This is a good thing, because very few bands are capable of producing the kind of noise that High On Fire do; furious battle metal that rages across the landscape like a pack of charging elephants. Midtempo stoner-boogie bands and mathy post-thrash metal bands are a dime a dozen these days, but few musicians have had the good sense and chops to find the sweet spot between Metallica's Kill 'em All, Celtic Frost's To Mega Therion and Black Sabbath's Sabotage. Never sacrificing their primal essence in favor of showing off their considerable chops, High On Fire do what they do better than anyone this side of Motörhead, and here's hoping they keep doing it for years to come.

To be honest, 2007's Death Is This Communion is a mighty tough act to follow. Produced by the legendary Jack Endino, the record was a culmination of everything that High on Fire had striven to perfect. It had a fantastic collection of songs, and managed to tie them all together in such a way that the whole album moved like a multi-headed riff colossus, single minded in its determination to lay waste to the world. Acoustic interludes and Pike's best vocal performances yet made the record an engaging listen that was heavy but varied in texture and mood and easily accessible to both heavy rock and metal fans. A classic heavy metal album by any measure, it made for the most dynamic release of their career.

Snakes For The Divine doesn't quite live up to its predecessor. For starters, it does away with many of the interesting stylistic detours that made Death Is This Communion such a listenable record. It rewarded patience and attention, and encouraged active listening. This album is much more straight forward, basically grabbing hold and scorching along with the heaviness on full the entire 46 minutes. Personally, I believe that High On Fire have the ability to vary their tempo and drum and vocal patterns enough to complement Pike's never-ending supply of riffs and remain engaging throughout, but even the best metal risks exhausting the listener and turning to a destructive blur when left to rage at top intensity for too long.
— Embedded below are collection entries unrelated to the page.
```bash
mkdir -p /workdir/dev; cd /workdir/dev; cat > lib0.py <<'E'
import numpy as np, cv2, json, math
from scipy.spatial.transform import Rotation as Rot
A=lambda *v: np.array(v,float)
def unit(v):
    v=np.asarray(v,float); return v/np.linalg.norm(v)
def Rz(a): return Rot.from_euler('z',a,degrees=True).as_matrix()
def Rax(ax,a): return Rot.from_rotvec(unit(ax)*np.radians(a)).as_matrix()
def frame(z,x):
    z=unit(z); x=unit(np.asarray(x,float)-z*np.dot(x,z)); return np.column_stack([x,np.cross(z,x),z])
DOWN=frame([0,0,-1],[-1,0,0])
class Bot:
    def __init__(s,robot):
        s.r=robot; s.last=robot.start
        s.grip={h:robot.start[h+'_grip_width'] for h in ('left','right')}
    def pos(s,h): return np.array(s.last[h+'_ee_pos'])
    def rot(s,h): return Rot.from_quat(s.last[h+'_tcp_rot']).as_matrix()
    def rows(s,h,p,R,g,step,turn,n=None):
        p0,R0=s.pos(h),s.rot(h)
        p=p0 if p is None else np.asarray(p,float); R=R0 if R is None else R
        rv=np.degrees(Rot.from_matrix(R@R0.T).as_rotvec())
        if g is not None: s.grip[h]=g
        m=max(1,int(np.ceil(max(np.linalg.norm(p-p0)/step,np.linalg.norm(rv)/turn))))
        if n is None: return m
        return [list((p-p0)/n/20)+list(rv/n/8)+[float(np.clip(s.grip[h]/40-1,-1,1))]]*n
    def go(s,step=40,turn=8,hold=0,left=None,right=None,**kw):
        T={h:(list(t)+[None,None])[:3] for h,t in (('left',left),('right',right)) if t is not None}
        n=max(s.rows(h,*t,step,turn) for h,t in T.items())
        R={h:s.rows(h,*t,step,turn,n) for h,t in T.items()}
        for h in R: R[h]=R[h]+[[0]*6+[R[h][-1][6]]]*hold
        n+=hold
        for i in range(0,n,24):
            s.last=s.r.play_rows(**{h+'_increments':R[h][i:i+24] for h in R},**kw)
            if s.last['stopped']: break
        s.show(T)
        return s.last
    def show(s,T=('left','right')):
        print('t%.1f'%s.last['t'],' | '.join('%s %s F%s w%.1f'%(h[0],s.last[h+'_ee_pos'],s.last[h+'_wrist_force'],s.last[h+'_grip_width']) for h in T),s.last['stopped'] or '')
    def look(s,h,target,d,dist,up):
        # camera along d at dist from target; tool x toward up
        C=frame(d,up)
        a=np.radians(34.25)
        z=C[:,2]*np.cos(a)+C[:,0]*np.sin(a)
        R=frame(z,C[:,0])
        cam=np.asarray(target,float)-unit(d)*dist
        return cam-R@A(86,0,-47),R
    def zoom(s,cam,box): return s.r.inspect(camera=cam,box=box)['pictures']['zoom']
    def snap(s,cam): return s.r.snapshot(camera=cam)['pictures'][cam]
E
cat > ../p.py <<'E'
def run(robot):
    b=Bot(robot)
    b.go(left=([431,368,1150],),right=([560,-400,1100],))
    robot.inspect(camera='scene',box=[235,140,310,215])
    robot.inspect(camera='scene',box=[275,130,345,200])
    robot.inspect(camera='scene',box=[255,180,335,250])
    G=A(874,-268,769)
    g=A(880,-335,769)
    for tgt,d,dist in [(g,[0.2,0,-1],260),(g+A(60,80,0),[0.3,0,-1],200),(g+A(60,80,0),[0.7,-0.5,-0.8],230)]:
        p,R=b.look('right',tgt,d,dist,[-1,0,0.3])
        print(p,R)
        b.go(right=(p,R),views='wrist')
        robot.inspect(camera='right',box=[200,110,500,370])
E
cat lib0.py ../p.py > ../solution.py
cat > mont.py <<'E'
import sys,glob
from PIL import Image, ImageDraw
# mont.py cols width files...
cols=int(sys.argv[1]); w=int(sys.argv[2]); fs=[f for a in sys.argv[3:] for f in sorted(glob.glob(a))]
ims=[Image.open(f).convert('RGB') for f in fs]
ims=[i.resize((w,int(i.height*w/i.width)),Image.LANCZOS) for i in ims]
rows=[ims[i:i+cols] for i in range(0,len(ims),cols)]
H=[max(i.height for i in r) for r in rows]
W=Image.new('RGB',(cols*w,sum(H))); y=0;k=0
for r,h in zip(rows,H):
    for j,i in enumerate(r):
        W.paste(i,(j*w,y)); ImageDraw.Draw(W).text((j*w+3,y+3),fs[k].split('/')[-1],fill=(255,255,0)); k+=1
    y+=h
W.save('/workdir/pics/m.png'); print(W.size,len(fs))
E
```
The production may also be a point of contention for some long-time fans. Instead of sticking with Endino, High On Fire turned to Greg Fidelman, fresh off of producing Slayer's World Painted Blood. This was maybe not the best choice. Slayer has always been addicted to speed, and their chaotic frenzy is often pushed too far for too long at the expense of a truly crushing riff. I listened to 'Angel of Death' on half-speed one time and it just made me wish those guys would just try some Quaaludes or something. Fidelman does do a good job giving High on Fire the sharpest and cleanest production job they've ever had. This serves the band well on more complex pieces like the title track, which seems to sprout viciously serrated riffs the way a hydra grows heads. On hard-charging thrasher 'Fire, Flood & Plague,' Kensel's thunderous pummeling double-bass work has more punch than ever before. Personally however, I preferred the slightly muddier and beefier sound that Endino brought to the band. As technically proficient as they have become, sludge will always be their strongest suit. I can't help but think that a meaty dirge like Snakes highlight 'Bastard Samurai' would have sounded even more crushing with Endino working the boards. Structurally it is actually a better song than Death's equivalent self-titled track. The former exchanges the latter’s torpid grind for a powerful feel of tension and release which results in explosive payoffs and bloodthirsty growls from Pike. Ultimately, your opinion of where this album sits in the High On Fire canon will depend entirely on which side of the fence you sit on.

The performances of all three musicians are masterful, each a true virtuoso on his instrument. High On Fire understands that they don't need to play circles around a riff just to strut their stuff, but that doesn't stop them from dropping some righteous shredding when the occasion demands it. On the wickedly destructive 8-minute war metal gorefest, "How Dark We Prey," they build an enormous wall of droning riffage and get the fuck of its way as it lays waste to everything in its path. Soon after however, they cut this lumbering beast into bloody ribbons by laying down some jaw-droppingly awesome breaks and jacking up the intensity. Matt Pike's savage guitar riffs and Des Kensell's bludgeoning drum assault are more focused and precise than ever before; despite the cleaner sound and more agile compositions, High On Fire have lost none of their elemental ferocity. Jeff Matz, formerly of Zeke, returns for his second album with the band and holds down the low end with authority. His dirty, overdriven tone will liquefy solid tissue at the proper volume.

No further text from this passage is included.